10. there are now ten teeny tomatoes tethered to the tendrils of our tomato plants in our tiny tabletop garden. it’s amazing! i am ridiculously dedicated to them and watch each day as they grow.

on sunday i went outside to this old barnwood and pipe planting stand and, for the second time now, snipped off fresh valentino. it’s heavenly, the scent of fresh basil. with a little olive oil and some boughten* grape tomatoes tossed with leaves of basil, we had a meal from our little farm. (try to contain your amazement, millennial farmer.)

i still marvel at this minor little miracle, simple and so utterly complex, this growing edible food. we clinked our glasses of old vine zin in celebration and reveled in the good fortune we felt having successfully – at least for the last three weeks – raised a few plants, who seem to be happy and flourishing in the hot, humid, rainy days we have been having.

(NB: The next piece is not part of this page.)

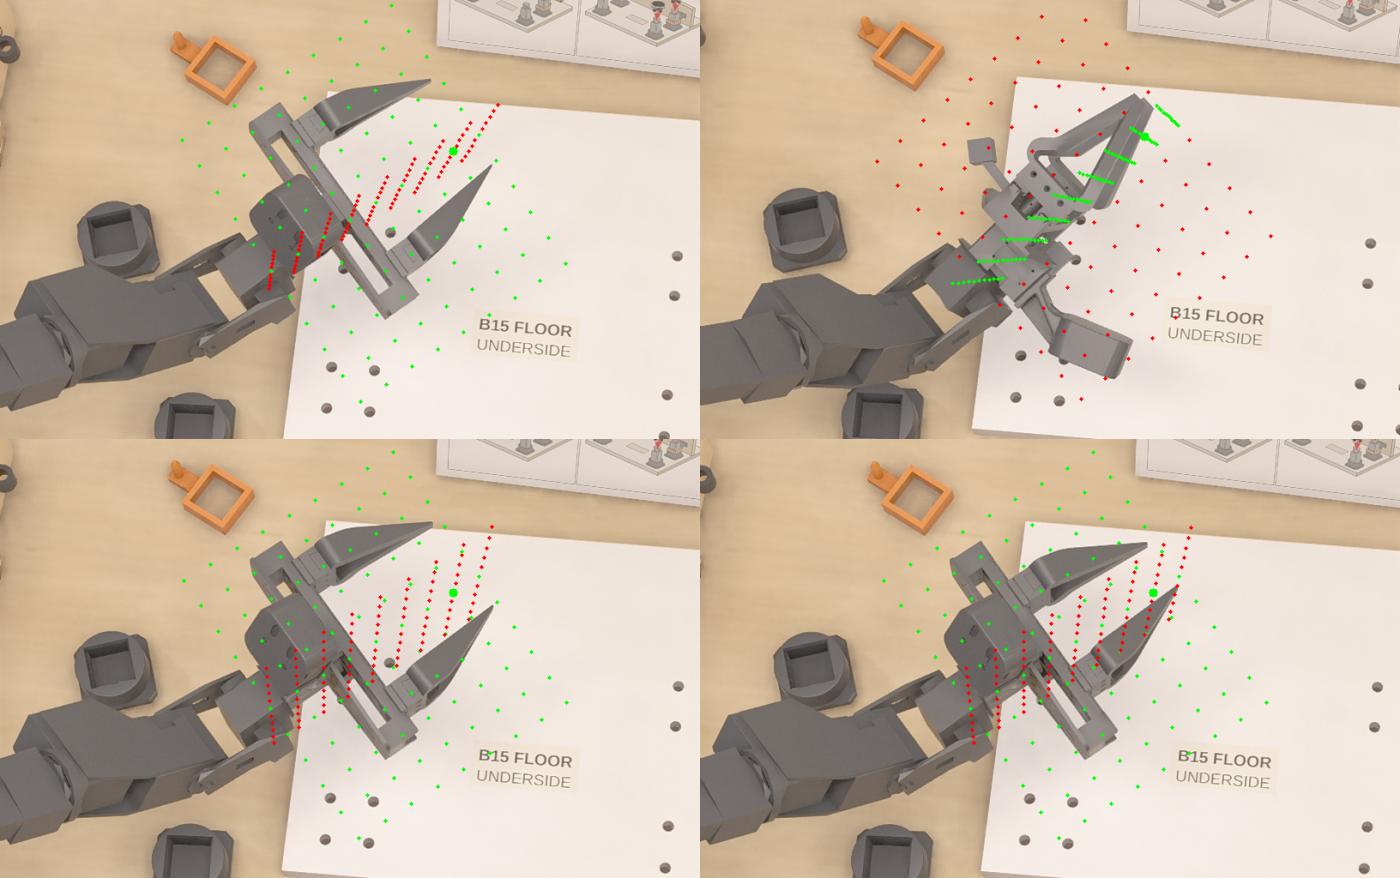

around the corner is an empty and beautiful grass lot on lake michigan, owned by the people who live across the street from it. they have planted a vegetable garden and we watched as they tenderly watered it the other day while we walked past. i wonder if they started with a container garden on their potting bench.

i don’t know how long it will be before these teeniest babies will grow and ripen into cherry tomatoes that will grace our salad bowls or join with basil in pasta-union. it will be a journey of enlightenment for us. what i do know is that we are seriously loving every bit of it. and the tomato and basil plants seem to know it.

*****

*boughten: though i don’t normally use it, this is indeed a word and, for this writing, seemed like the right one to use.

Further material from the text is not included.